There are a lot of ways to skin these particular cats. For my hefe I like to keep it simple: 60:40 wheat:pils
For my dunkelweizen I do like a touch of crystal malt character. I usually use about 7% Caramunich III, and go with a mix of wheat malt, Dark Munich and Vienna for the base malt. Then I use chocolate wheat for color adjustment. I haven’t had a chance to play with Dark Wheat, but I’m planning on it for my next shot at this style.
For the weizen, the goal is to up the bready/malt character a bit, without being overpowering or too far from the stereotypical weizen. reverseapachemaster mentioned going with pale ale malt instead of pils, thinking that could be an alternative to the munich.
Something else I want to avoid is the Sierra Nevada Kellerweis syruppy sweet character. I’d forgotten how much I don’t care for this quality in what’s supposed to be a quenching beer, and remembering this has me even happier to be moving away from the caramel malts for the dunkelweizen option.
I don’t recall Kellerweis having caramel, but it does have pale & munich. I’d stick to around 60/40 Wheat to Pils and call it a day. From there any tweaks I’d consider would be along the lines of mash steps, decoction and/or fermentation temps.
I don’t see the mash process used upping the bready flavors of the beer, though it can solve the “watery” problem.

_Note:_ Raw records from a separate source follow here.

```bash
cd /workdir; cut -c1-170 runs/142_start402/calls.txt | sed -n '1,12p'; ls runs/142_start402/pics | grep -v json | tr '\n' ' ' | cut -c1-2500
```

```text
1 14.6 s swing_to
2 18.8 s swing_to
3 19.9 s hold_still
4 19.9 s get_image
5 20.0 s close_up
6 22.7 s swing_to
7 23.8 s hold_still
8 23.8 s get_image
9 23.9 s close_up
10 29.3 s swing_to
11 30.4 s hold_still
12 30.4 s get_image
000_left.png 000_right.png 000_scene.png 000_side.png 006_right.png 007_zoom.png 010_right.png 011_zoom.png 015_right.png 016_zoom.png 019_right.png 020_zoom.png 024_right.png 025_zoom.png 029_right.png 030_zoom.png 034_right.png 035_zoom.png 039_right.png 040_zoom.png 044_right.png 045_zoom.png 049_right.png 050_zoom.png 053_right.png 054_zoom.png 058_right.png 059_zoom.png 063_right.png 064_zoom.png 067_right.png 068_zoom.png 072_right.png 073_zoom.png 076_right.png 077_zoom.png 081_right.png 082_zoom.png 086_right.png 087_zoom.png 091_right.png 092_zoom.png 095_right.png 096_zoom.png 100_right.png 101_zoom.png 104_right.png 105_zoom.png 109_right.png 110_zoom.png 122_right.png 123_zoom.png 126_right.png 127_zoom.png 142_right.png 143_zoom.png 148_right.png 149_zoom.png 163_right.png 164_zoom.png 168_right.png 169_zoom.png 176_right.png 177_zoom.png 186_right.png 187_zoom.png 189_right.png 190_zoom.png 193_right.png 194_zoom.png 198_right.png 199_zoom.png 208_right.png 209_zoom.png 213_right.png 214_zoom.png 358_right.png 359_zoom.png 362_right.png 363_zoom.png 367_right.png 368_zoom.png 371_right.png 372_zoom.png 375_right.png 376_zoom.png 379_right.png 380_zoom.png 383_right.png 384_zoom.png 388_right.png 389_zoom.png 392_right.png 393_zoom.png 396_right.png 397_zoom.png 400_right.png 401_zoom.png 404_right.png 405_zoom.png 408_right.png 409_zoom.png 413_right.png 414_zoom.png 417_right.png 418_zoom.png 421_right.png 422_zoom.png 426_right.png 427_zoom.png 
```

Kellerwies having pale and munich has me doubting both those additions…though again mash process could change that. I’ve certainly had pale malt beers that aren’t syrupy sweet.
45% Weyermann pale wheat malt
20% Weyermann dark wheat malt
35% Weyermann pilner malt
OG 1.050, aiming for a 90 min boil/15 IBUs.
So, what’s the best way to mash this? I’ve got a PID controlled BIAB system, so step mashes are easy. However, I have also heard of some folks doing a single infusion for wheats as well. Ferulic acid rest? I’m game to try that, overall I’ll be looking for a balanced clove/banana flavor. I’ll probably do a half-liter starter.
Only concern there is the decoction, as I currently neither have the time nor equipment for it. It’s something I’d love to try though, but at the same time I’m trying to introduce a friend to the hobby with this beer, not scare him away lol.